A study from Duke University Medical Center found that people who regularly attended religious services or engaged in activities such as prayer, meditation, or Bible study had a 50% lower risk of dying over a 6-year period than others of the same age and health status.
That's not to say it's easy to forge a connection in a room of 300 worshippers or while meditating on your own. Seek more intimate opportunities at a local church or temple: Volunteer in a canned food drive campaign, or attend a lecture series. Or try a neighborhood yoga center or community college; they often offer spiritually meaningful courses.
A younger friend
How did you juggle your full-time job and three kids? Your 10-years-younger friend really wants to know.
Research shows that an essential element of a happy life is to nurture and feel useful to others — by cooking a wholesome meal, say, or passing on what you've learned through experience. For many women, that itch gets scratched by raising children. But mentoring younger friends (from the office, for example) can give you that same feeling, Blieszner says.
To maximize the benefits of this friendship, let advice flow in both directions.
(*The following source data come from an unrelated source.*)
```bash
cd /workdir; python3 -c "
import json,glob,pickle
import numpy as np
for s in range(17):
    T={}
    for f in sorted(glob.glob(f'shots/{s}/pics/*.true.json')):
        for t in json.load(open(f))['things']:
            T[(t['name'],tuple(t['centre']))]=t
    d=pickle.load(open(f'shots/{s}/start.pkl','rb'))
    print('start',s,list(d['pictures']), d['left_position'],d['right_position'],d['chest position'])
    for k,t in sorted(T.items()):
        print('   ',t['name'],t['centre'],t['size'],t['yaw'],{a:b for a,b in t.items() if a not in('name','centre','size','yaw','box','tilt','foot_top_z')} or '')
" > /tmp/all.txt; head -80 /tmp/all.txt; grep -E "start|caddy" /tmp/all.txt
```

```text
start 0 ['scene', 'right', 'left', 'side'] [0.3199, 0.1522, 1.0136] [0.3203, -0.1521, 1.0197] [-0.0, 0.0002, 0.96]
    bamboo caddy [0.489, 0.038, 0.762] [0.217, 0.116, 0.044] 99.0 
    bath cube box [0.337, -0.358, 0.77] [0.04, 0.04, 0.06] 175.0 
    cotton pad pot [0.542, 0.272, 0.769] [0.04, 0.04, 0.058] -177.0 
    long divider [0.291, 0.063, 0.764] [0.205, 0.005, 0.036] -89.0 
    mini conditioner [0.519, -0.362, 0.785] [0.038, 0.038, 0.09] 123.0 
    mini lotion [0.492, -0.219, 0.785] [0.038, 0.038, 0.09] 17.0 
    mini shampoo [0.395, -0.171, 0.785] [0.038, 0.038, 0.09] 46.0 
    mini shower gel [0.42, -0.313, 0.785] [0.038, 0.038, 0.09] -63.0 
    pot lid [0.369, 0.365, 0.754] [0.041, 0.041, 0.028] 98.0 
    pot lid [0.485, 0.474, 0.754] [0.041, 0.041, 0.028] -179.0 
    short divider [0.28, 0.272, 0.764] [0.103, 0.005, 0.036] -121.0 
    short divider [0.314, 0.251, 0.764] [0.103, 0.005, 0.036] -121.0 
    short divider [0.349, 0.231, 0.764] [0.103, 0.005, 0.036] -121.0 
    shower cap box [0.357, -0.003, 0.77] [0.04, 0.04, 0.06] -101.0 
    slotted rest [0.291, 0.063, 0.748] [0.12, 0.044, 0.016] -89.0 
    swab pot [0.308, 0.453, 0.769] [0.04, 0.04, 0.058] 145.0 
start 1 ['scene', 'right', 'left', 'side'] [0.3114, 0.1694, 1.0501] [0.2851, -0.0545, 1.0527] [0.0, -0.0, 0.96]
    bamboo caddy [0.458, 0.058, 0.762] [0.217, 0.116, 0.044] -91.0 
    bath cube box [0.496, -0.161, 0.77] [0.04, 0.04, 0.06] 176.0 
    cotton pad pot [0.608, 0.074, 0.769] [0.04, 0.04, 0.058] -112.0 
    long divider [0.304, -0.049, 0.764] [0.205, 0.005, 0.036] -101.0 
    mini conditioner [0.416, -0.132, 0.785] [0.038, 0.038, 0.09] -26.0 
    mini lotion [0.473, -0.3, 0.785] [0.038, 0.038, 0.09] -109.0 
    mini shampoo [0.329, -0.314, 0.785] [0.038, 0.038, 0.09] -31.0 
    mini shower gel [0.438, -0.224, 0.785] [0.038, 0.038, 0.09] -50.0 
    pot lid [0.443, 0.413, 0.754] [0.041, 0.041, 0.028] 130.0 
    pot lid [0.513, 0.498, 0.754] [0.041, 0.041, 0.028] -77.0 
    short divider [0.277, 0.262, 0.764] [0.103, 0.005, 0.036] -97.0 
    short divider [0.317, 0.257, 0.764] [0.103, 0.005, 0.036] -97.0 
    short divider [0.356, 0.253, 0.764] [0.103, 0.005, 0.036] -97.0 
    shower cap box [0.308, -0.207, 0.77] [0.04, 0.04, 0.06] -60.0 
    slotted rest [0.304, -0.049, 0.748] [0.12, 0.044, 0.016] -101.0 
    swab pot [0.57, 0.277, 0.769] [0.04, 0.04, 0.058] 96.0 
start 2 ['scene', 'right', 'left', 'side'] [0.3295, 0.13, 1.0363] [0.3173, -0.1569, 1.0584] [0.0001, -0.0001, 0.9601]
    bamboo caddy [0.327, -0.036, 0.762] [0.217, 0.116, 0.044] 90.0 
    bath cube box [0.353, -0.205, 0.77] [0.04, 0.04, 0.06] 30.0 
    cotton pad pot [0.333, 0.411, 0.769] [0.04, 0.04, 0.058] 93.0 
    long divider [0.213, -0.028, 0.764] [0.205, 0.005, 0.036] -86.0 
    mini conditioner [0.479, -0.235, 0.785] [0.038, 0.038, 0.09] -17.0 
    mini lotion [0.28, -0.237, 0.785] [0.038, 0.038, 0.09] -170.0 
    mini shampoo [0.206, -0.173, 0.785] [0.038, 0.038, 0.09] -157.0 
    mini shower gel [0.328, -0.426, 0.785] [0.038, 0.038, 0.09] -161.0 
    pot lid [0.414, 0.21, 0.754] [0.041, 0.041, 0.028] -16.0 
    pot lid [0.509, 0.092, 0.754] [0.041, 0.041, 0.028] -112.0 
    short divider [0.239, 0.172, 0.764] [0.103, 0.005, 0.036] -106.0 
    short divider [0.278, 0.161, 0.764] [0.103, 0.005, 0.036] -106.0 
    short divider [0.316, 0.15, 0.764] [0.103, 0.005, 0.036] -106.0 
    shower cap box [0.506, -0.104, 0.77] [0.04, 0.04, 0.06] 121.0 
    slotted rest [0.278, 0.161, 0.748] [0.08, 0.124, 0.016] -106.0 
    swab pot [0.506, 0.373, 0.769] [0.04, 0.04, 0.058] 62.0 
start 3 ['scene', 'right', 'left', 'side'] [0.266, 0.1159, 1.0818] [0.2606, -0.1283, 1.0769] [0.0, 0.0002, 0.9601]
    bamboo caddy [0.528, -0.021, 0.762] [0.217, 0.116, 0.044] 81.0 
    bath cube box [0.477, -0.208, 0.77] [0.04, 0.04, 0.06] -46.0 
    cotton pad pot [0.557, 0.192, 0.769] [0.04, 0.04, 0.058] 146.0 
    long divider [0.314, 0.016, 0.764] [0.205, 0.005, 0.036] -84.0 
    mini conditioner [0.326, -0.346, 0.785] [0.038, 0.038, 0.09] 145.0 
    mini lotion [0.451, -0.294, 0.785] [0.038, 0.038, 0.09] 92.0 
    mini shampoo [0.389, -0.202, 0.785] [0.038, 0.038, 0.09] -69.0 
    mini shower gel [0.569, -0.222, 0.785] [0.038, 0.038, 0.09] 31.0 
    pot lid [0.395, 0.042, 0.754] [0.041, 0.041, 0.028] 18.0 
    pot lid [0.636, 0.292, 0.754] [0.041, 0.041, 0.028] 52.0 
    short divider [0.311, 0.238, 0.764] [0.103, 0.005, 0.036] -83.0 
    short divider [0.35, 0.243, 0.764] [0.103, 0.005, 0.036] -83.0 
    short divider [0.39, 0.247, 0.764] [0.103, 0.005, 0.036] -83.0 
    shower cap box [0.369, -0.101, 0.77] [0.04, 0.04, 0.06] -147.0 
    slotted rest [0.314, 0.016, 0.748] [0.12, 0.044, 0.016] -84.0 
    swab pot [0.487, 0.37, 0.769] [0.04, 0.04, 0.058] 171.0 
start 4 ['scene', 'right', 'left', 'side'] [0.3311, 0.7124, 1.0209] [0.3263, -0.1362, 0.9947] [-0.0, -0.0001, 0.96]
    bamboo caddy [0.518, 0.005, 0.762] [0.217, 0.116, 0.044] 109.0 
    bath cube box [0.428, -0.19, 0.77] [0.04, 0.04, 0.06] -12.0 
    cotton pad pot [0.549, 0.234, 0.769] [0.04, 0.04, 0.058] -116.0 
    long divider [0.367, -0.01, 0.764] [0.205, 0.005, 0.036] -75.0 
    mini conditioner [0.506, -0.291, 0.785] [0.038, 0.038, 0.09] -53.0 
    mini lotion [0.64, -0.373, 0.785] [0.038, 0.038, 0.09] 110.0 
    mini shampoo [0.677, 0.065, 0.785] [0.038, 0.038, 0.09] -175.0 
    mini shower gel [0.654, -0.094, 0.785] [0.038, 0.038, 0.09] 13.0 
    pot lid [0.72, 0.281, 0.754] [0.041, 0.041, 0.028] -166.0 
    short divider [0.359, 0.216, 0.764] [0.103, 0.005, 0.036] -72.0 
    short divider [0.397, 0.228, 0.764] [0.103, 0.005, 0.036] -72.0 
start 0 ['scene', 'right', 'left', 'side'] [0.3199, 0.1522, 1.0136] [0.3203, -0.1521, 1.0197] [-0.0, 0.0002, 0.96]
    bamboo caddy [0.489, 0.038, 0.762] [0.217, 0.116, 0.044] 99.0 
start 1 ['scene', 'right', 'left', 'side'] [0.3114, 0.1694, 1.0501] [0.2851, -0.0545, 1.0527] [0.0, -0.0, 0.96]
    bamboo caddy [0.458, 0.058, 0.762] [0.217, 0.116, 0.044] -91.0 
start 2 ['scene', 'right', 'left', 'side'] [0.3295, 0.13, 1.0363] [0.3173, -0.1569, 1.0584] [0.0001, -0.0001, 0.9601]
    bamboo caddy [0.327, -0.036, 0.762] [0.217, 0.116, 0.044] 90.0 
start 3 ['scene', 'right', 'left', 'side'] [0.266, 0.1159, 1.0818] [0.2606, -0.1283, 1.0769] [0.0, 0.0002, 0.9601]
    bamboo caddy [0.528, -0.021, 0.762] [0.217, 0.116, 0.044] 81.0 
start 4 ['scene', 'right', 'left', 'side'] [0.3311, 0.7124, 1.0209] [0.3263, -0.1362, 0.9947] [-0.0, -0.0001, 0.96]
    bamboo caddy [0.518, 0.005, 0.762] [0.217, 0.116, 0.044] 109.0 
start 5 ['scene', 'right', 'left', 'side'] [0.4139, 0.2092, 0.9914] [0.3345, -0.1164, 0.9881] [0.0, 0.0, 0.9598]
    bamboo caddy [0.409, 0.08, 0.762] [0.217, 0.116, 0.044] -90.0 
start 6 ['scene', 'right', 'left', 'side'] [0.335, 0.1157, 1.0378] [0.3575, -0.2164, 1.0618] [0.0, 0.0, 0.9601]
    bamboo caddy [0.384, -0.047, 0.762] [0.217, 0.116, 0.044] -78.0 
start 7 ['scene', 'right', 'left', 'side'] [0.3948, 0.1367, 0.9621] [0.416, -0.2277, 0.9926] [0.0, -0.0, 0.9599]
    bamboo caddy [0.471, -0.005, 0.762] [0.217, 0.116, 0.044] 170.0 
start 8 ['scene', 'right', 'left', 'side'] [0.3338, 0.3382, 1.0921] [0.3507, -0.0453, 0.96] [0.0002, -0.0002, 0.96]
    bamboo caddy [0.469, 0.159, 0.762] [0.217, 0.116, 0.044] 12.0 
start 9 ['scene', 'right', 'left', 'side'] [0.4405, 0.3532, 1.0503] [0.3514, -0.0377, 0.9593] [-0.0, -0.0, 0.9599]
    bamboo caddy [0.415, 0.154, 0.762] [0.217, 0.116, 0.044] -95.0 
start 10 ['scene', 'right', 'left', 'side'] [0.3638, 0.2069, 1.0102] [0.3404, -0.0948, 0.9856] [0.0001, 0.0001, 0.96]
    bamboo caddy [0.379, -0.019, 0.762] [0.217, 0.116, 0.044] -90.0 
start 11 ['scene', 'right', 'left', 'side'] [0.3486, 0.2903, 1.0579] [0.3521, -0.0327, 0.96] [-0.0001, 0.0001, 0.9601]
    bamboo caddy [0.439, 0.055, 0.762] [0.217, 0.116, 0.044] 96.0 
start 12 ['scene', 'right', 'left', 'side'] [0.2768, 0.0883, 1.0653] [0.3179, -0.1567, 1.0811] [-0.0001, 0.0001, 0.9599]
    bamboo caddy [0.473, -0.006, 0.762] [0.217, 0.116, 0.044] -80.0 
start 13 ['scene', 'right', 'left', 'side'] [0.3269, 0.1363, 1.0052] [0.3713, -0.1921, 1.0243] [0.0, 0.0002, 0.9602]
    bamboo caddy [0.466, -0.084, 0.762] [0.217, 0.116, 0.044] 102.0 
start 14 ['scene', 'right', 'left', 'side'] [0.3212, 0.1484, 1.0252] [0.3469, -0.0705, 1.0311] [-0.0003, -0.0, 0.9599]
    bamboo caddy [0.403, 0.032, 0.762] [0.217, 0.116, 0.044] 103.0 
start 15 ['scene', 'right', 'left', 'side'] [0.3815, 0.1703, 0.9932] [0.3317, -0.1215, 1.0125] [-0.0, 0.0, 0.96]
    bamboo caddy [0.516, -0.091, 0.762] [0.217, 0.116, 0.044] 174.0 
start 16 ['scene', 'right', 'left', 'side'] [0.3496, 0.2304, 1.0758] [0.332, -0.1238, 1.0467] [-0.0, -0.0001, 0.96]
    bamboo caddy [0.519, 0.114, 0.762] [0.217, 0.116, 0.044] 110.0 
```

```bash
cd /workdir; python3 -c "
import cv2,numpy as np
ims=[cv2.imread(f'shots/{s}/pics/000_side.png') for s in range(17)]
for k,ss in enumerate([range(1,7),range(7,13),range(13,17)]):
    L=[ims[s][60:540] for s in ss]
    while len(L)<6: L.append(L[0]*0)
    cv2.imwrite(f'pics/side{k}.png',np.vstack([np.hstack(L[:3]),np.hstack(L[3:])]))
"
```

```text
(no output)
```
A younger confidante can explain the social networking site du jour or offer a fresh take on current events.
Your partner’s friends
Becoming tight with your husband’s pals is good for your marriage.
The more a couple's family and friends intermingle, the happier spouses are after even just 1 year of marriage, found one study that examined the social circles of 347 couples. "We were surprised," says researcher Kenneth Leonard, PhD, a professor of clinical psychology at SUNY Buffalo. "Including your spouse in your network of friends is nearly as important for marital happiness as making them feel they are a part of your family."
About 85% of adult women say they have a good relationship with their mother, according to a Pennsylvania State University study.
Despite the inevitable conflicts between grown moms and daughters, the relationships are generally strong, supportive, and close. "There is great value in this bond because mothers and daughters care so much for one another," says study author Karen L. Fingerman, PhD. If you’d like to be closer but run into the same roadblocks over and over, here’s some advice to overcome the most common issues.
• You find it hard to enjoy time with mom: Stop trying to change her, and focus on what you do enjoy, says Fingerman.
• You keep clashing over the same old issues: The women who had the strongest relationships didn't take the conflicts personally. Instead, they tended to see criticism as a reflection of their mother's habits or traits.
• The relationship feels too close for comfort: Daughters who did the best with this accepted that their mothers wanted more time together. Instead of telling their moms what they couldn't do, these daughters focused on when they could get together and what they could do for their mothers.
If you’re like a lot of women, you’d drop everything to help a friend in need — but often don’t pay yourself the same respect.
So, how does one befriend herself, exactly? It starts with self-knowledge, says Prevention advisor Pamela Peeke, MD, MPH, an assistant clinical professor of medicine at the University of Maryland. “Getting to know yourself is an amazing adventure,” she says. “Think of what makes you fall in love with someone: how genuine, sincere, and caring they can be; the unconditional love they offer, no matter what. Doesn't that describe how you should feel about yourself?”
Peeke recommends you repeat the following mantra as a reminder: "I love and honor myself as I do the other important people in my life." To give yourself the TLC you deserve, write down seven things that make you feel happy and healthy (cooking dinner, talking to a friend, running, reading a book), and make sure you do at least one every day.